O (não tão) futuro (não tão) distópico de 3% | Judão

Primeira série Brasileira produzida pelo Netflix estreia nessa sexta-feira em todo o Mundo. Enquanto o elenco se empolga pela presença no serviço de streaming, a história mostra que o tal futuro distópico da série é mais presente do que parece

Starstruck é o ato ou efeito de ficar excitadíssima e/ou paralisada ao encontrar alguma celebridade que, por mais que esteja fazendo a mesma coisa que você num lugar qualquer, ainda é AQUELA pessoa.

Netflix é uma das maiores empresas de entretenimento / tecnologia do Mundo e que, de repente, resolveu tirar do papel a ideia de Pedro Aguilera para um futuro distópico do Brasil. É de se imaginar pernas tremendo, bocas secas e barrigas geladas só de pensar que seu trabalho chegará simultaneamente em trocentos países, numa porrada de línguas, com assunto que o Brasil tem zero tradição... Mas o que parece ter pegado o elenco de 3% é outra coisa. :)

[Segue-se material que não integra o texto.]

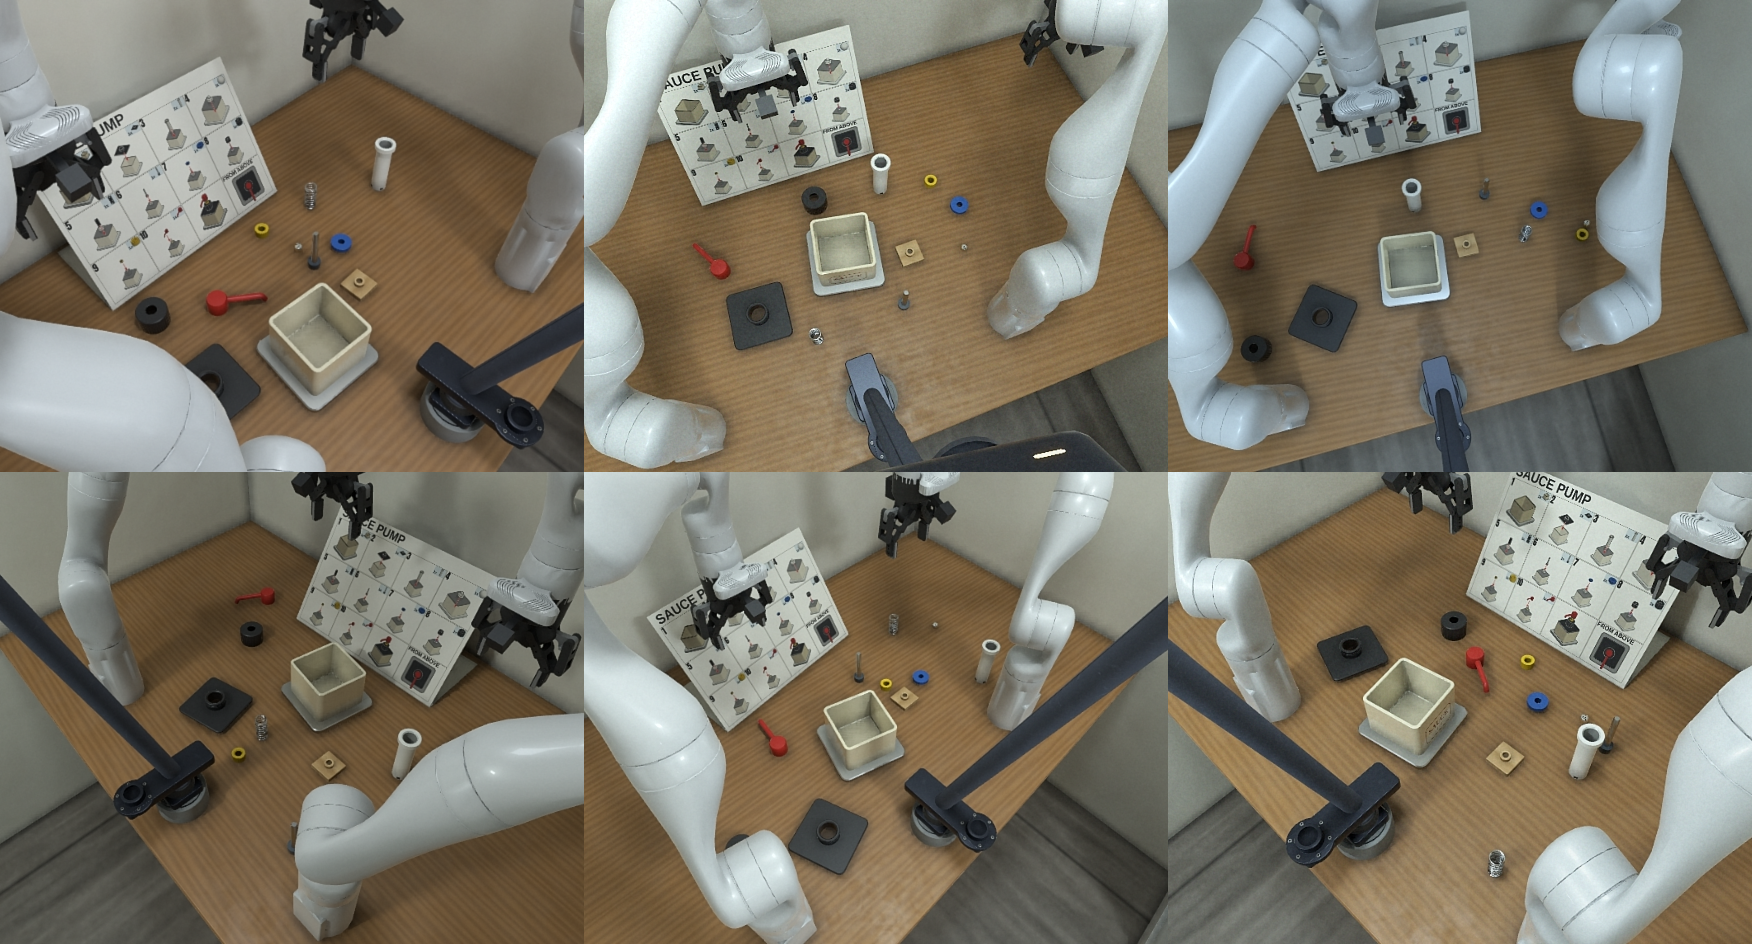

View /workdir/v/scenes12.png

“Tipo, ‘ah, nossa, é mesmo, então só vários países! Netflix que eu sempre assisti agora a gente vai tá lá! Pra mim, pelo menos, essa ficha tá caindo só agora”, disse Mel Fronckowiak. “É incrível”, continuou Rodolfo Valente. “Eu sou absurdamente fã de todas as séries da Netflix e fazer parte da primeira brasileira original... sabe? (...) Eu sempre sonhei, mas nunca imaginei que um dia isso se concretizaria”.

Bianca Comparato, porém, colocou um pouquinho só os pés no chão. “Primeiro: a gente trabalhou no Brasil. A produção não é diferente de nenhuma série ou filme que a gente fez, que era tudo Brasileiro”, disse. “Na real, eu acho Netflix bem pequena. Ela é gigante porque chega em milhões de países, mas em número de funcionários, eles são muito acessíveis”.

Eu sou absurdamente fã de todas as séries da Netflix e fazer parte da primeira brasileira original... sabe?

3%, que estreia nessa sexta-feira, é uma série se passa nesse Brasil em que todas as pessoas, ao atingirem 20 anos, tem a chance de participar de uma série de testes e se mostrar APTAS a viver numa sociedade que, dizem, é muito melhor. De todos esses cof cof tributos cof cof, apenas 3% deles são aprovados todos os anos. Sacou o título da série? Hein, hein?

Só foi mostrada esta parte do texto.